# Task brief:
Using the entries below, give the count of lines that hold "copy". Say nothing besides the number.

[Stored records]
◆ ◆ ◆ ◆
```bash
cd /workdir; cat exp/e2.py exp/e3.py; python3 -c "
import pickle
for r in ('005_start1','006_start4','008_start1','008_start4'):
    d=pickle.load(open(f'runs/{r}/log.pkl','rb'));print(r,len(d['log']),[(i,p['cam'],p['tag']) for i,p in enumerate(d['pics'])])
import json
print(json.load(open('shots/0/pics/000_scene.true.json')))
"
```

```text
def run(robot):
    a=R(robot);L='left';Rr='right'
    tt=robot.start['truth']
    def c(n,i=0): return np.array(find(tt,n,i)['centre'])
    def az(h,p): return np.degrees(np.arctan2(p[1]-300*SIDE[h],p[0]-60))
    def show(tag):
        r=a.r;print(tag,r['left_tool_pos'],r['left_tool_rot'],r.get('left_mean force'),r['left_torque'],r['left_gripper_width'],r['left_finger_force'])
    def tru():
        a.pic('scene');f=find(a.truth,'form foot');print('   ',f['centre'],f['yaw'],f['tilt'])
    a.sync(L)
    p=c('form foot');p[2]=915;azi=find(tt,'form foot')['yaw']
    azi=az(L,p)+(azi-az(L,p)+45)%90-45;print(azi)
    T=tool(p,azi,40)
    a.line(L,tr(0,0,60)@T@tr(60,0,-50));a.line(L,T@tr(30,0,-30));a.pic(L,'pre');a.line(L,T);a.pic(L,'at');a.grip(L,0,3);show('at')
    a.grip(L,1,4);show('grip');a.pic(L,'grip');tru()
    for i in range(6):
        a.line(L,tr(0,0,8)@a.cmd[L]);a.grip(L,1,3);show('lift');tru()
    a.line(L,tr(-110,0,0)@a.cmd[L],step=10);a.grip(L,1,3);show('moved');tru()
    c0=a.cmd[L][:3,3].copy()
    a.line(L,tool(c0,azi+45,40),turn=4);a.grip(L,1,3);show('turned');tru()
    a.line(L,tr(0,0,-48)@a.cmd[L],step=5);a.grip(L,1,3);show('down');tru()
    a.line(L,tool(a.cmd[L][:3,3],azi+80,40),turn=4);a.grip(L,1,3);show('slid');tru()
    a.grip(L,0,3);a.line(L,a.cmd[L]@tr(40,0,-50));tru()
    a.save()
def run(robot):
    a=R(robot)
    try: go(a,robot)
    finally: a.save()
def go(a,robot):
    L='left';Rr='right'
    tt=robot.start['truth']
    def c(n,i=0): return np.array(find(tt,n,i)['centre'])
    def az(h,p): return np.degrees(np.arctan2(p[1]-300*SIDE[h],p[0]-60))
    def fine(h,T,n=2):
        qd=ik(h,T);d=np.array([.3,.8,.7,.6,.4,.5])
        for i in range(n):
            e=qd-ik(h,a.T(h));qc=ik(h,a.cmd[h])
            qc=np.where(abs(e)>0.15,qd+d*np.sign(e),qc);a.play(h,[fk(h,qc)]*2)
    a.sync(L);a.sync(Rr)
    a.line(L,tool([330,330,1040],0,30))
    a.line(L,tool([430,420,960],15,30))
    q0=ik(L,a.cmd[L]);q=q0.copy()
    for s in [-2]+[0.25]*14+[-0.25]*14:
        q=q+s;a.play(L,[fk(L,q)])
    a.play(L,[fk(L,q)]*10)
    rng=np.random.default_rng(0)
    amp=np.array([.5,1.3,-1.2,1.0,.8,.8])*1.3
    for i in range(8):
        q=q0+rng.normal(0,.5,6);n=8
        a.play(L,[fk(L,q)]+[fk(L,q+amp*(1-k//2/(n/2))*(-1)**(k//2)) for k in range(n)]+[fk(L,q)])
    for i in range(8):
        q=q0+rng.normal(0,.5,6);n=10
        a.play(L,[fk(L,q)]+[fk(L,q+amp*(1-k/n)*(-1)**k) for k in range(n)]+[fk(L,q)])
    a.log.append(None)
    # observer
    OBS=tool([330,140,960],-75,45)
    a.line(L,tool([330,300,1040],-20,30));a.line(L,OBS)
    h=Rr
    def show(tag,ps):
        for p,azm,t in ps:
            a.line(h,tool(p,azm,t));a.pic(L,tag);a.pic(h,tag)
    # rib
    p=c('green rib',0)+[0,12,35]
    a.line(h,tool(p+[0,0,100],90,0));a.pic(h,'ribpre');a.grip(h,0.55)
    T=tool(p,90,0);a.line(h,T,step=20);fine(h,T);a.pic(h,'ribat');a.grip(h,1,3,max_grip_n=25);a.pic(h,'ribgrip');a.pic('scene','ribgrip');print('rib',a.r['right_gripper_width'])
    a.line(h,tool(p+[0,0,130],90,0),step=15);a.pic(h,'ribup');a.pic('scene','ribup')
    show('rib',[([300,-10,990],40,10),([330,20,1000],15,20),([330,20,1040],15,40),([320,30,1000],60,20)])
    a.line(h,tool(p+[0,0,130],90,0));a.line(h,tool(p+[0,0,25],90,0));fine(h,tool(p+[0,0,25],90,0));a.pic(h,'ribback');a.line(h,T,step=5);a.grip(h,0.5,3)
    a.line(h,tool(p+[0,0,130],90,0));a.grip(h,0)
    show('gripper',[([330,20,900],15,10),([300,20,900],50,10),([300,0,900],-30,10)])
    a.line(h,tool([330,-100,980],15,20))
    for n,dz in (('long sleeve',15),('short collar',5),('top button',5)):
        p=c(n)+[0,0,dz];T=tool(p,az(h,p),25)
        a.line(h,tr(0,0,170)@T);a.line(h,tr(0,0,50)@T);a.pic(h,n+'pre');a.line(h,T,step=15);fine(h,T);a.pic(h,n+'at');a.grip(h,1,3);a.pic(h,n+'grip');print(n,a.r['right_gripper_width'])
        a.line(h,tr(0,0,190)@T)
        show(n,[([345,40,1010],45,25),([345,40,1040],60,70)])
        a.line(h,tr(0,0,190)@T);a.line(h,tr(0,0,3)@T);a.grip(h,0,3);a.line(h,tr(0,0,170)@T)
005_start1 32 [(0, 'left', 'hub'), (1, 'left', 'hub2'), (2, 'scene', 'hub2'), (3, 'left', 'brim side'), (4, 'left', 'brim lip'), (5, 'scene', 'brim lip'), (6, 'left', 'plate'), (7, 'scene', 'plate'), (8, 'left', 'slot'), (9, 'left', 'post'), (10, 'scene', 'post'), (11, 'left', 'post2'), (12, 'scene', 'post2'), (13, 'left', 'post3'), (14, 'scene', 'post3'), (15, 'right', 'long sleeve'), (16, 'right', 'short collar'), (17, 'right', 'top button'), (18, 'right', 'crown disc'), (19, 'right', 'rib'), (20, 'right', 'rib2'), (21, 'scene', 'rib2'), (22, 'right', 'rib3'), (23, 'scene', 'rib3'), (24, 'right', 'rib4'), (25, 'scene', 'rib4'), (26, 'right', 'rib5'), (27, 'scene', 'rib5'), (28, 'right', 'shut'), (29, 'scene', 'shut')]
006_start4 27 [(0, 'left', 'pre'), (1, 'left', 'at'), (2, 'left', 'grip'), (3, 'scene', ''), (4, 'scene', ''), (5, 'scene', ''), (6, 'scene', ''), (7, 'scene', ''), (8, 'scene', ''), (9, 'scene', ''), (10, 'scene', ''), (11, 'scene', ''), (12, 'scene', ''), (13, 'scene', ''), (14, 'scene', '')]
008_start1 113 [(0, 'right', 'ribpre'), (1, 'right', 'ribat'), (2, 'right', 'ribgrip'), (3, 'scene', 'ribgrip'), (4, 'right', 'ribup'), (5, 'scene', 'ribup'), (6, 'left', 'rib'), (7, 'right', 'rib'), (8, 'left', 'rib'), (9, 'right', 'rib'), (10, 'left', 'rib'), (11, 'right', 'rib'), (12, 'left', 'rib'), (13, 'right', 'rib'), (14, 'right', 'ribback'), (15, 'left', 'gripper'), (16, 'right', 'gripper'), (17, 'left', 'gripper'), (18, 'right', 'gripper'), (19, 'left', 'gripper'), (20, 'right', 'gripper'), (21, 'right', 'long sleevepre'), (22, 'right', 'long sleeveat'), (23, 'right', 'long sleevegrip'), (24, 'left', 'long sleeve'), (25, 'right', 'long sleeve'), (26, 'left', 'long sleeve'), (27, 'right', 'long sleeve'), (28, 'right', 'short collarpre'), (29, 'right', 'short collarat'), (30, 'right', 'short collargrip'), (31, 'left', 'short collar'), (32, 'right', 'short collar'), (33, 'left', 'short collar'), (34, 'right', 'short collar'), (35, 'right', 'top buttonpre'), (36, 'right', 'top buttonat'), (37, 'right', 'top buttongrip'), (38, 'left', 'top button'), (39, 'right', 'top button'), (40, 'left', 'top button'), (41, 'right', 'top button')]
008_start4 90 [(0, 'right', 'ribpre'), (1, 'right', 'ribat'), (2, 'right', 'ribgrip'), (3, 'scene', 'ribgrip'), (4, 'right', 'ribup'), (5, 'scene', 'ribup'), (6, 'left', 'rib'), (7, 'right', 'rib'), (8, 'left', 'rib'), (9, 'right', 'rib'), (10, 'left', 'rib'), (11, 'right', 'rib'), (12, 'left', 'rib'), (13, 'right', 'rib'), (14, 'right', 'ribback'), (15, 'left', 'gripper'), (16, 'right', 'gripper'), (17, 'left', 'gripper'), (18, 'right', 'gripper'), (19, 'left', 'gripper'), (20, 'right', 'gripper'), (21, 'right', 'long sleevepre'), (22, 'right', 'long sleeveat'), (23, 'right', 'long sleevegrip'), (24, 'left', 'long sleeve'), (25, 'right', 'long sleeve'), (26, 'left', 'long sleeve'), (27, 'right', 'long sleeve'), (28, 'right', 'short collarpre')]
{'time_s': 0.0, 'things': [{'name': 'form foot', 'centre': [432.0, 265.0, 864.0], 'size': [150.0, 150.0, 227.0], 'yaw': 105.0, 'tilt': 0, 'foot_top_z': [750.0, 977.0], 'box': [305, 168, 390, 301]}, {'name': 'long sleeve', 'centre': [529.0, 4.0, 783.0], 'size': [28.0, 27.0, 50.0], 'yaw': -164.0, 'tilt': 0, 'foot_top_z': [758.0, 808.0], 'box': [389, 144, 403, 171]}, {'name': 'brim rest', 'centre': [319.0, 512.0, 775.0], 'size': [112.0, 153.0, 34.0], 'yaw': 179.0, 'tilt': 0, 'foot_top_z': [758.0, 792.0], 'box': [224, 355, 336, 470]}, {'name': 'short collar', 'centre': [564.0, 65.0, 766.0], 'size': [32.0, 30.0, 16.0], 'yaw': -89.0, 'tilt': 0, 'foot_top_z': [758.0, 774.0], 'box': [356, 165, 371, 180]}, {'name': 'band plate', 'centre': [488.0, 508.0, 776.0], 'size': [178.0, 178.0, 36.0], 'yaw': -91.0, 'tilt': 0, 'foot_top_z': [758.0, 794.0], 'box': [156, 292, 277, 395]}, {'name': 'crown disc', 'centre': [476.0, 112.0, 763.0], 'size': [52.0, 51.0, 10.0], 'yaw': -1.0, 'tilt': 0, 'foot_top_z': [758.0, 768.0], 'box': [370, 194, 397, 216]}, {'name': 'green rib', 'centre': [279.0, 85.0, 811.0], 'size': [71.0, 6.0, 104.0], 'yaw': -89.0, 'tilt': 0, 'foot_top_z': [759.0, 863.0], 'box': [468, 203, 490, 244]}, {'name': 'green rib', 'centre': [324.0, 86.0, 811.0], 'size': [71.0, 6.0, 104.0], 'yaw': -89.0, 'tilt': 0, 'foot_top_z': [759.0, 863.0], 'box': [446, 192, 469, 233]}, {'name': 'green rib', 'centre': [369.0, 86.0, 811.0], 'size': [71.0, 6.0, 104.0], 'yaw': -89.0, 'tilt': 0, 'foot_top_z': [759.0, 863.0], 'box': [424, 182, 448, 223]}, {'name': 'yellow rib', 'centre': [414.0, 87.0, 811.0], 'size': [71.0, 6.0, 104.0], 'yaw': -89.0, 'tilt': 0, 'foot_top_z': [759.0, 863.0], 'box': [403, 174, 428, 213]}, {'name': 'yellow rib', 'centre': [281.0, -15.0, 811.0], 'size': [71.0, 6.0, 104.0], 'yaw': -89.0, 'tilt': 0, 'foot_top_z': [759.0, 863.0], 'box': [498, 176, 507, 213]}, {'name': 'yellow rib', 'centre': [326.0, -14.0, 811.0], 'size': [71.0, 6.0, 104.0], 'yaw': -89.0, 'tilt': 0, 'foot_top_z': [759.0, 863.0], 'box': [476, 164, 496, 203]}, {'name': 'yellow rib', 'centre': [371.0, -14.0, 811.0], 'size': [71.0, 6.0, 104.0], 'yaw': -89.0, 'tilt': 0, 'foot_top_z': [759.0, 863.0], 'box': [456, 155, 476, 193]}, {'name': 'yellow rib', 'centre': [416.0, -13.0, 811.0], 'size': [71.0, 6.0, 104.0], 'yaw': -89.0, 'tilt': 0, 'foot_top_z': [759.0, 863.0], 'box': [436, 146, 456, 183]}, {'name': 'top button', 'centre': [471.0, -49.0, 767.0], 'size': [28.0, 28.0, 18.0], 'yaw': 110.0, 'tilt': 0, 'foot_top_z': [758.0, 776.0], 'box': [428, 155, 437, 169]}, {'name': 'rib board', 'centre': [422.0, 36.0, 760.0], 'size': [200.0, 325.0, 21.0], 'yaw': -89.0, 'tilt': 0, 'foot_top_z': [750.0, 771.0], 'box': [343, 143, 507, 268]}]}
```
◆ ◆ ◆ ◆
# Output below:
2